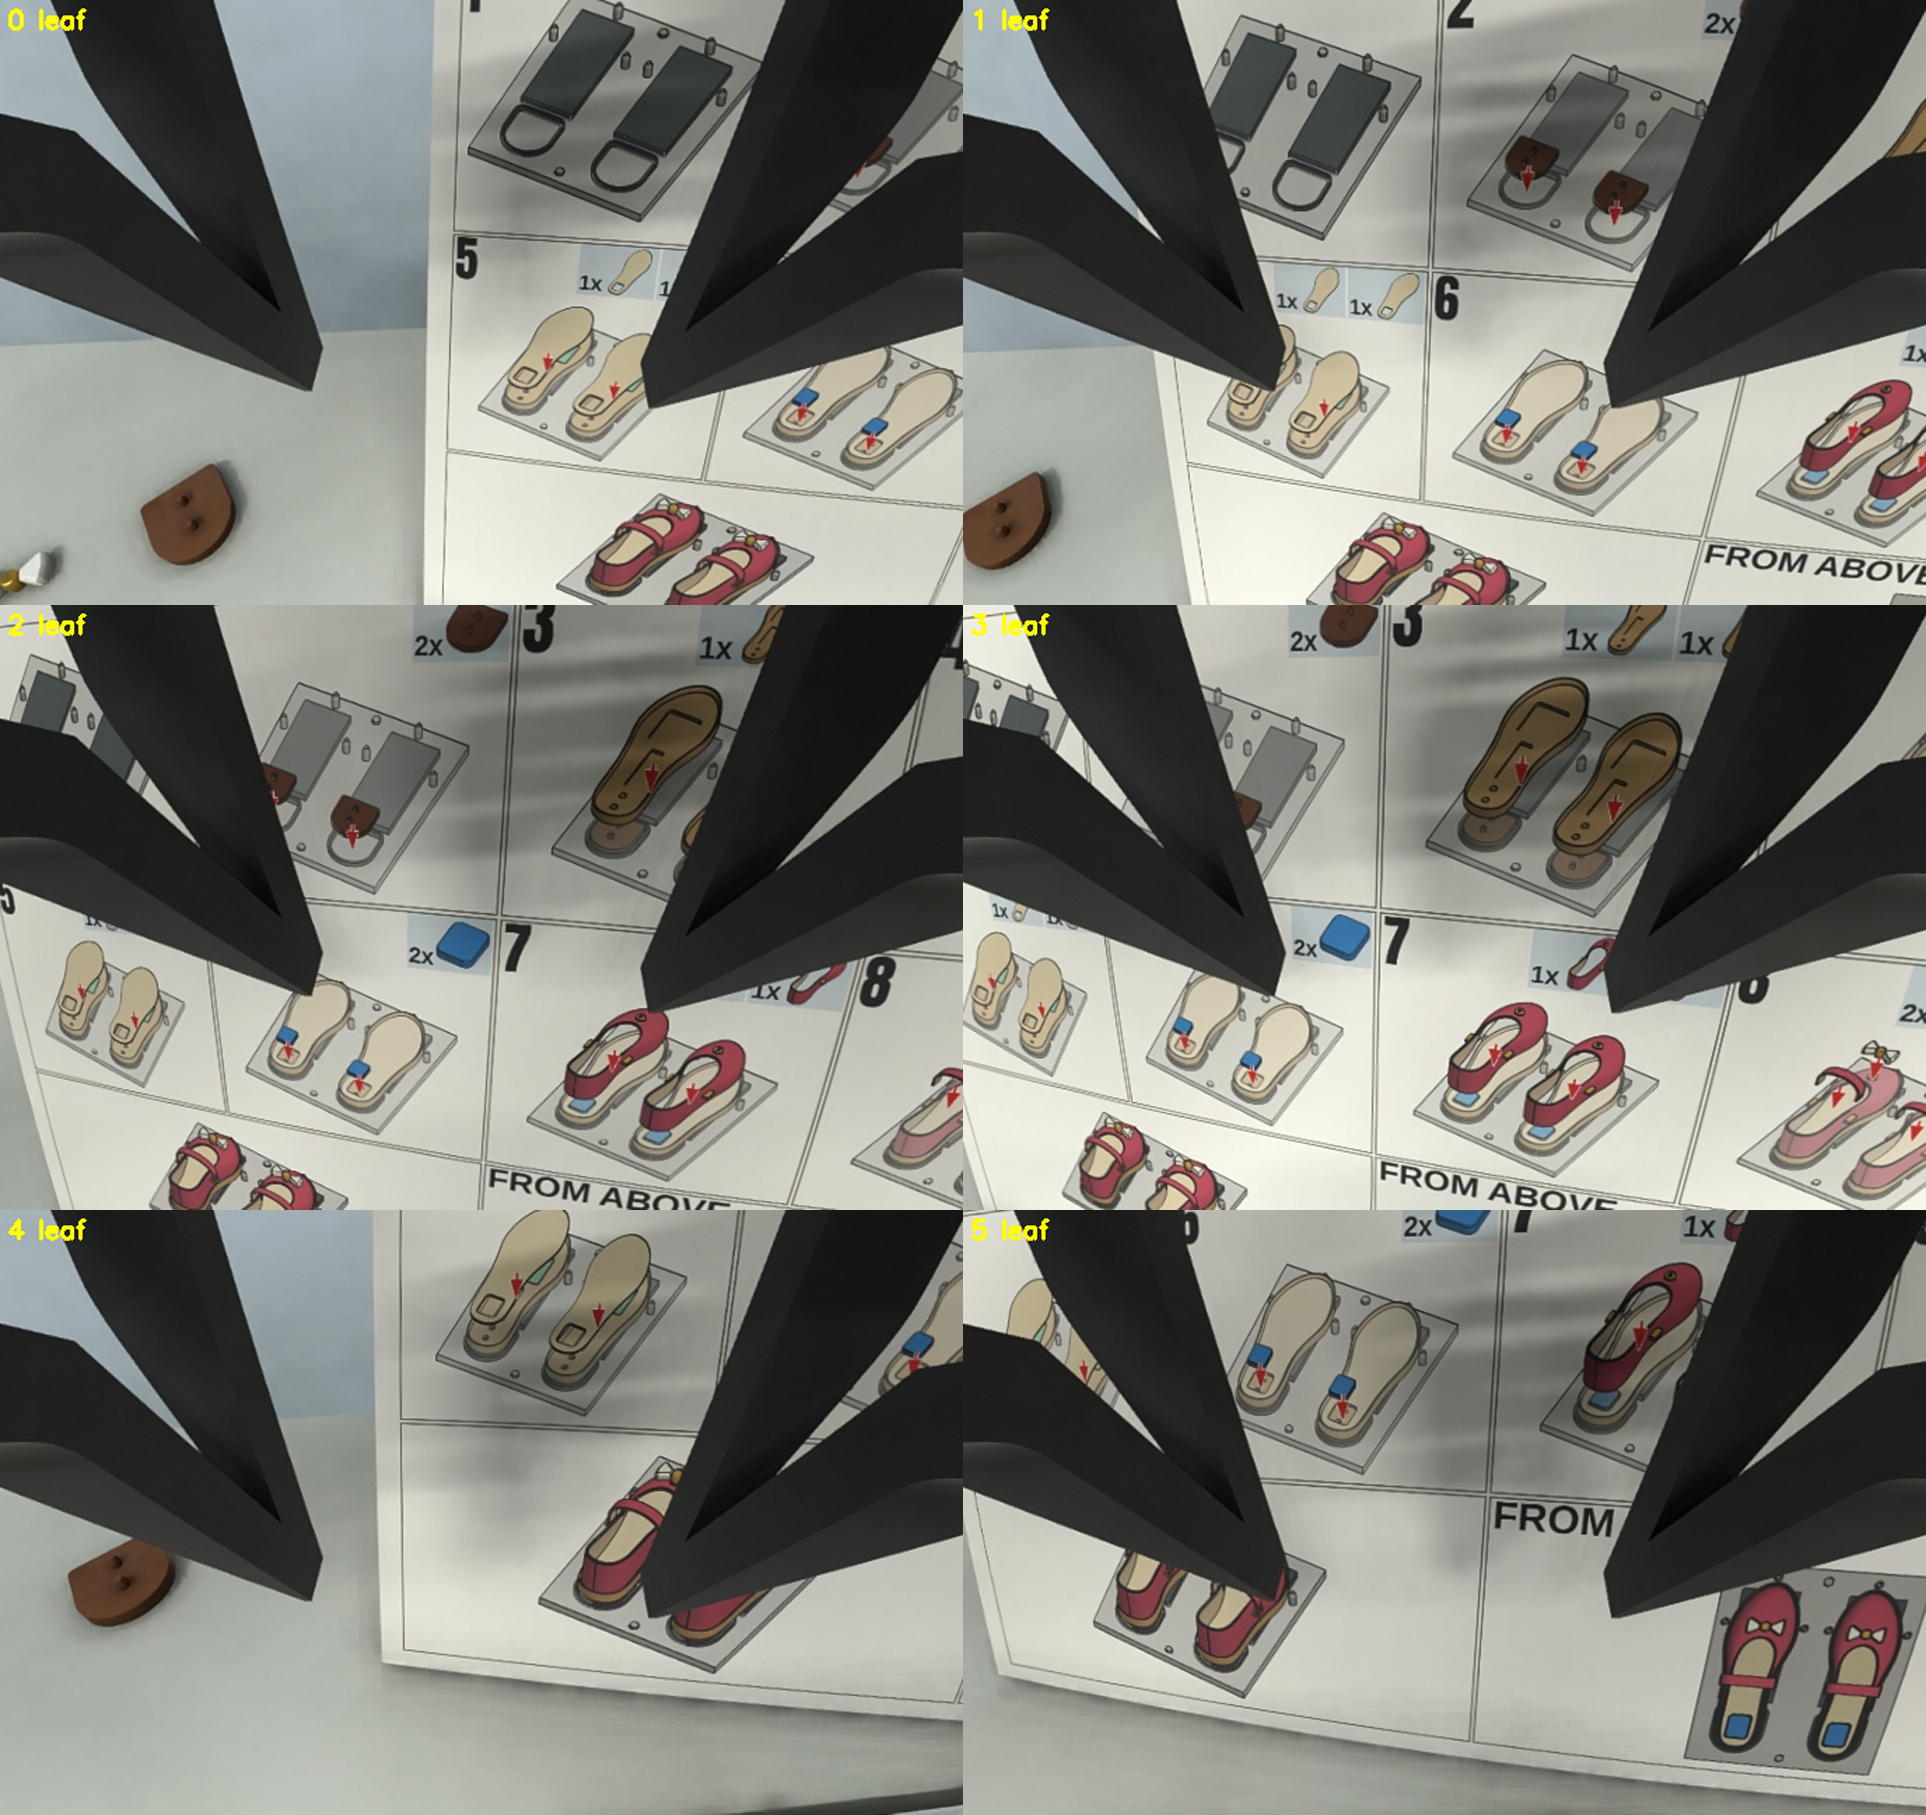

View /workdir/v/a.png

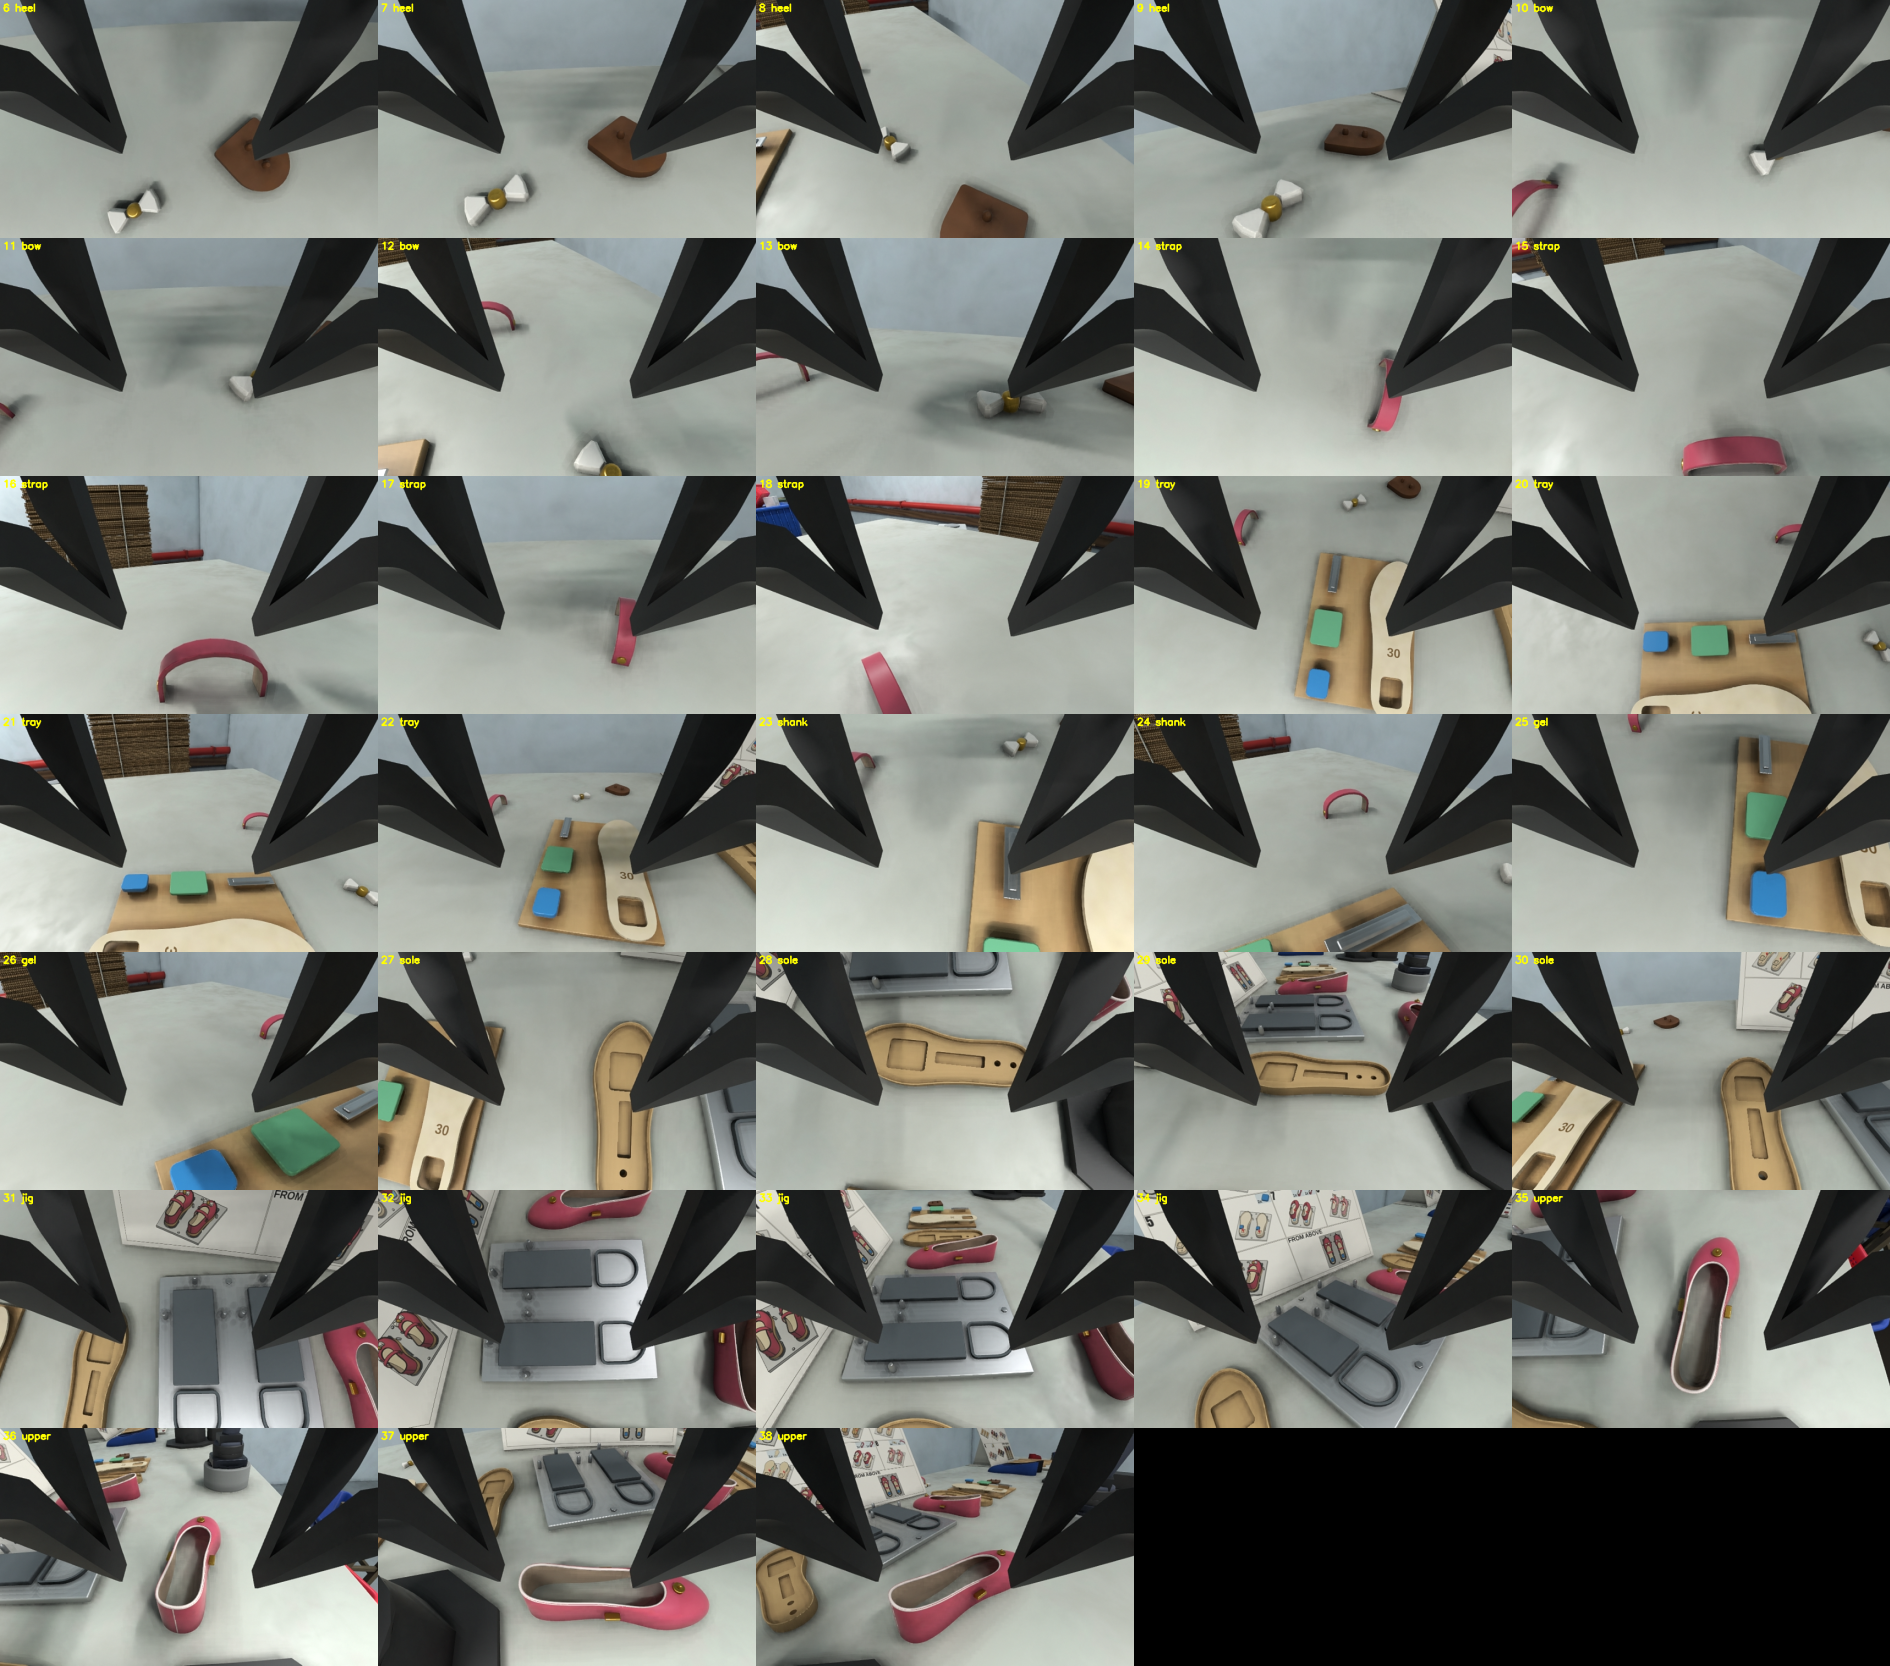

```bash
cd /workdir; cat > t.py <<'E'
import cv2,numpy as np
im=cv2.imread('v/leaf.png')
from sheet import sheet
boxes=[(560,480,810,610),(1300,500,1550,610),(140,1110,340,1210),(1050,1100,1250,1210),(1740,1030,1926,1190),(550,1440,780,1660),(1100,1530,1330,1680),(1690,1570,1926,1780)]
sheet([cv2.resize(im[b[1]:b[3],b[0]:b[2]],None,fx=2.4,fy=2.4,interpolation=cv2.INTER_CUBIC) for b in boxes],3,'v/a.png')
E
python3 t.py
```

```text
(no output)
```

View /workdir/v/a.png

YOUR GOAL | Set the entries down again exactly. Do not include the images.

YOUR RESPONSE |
View /workdir/v/a.png


```bash
cd /workdir; cat > t.py <<'E'
import cv2,numpy as np
im=cv2.imread('v/leaf.png')
from sheet import sheet
boxes=[(560,480,810,610),(1300,500,1550,610),(140,1110,340,1210),(1050,1100,1250,1210),(1740,1030,1926,1190),(550,1440,780,1660),(1100,1530,1330,1680),(1690,1570,1926,1780)]
sheet([cv2.resize(im[b[1]:b[3],b[0]:b[2]],None,fx=2.4,fy=2.4,interpolation=cv2.INTER_CUBIC) for b in boxes],3,'v/a.png')
E
python3 t.py
```

```text
(no output)
```

View /workdir/v/a.png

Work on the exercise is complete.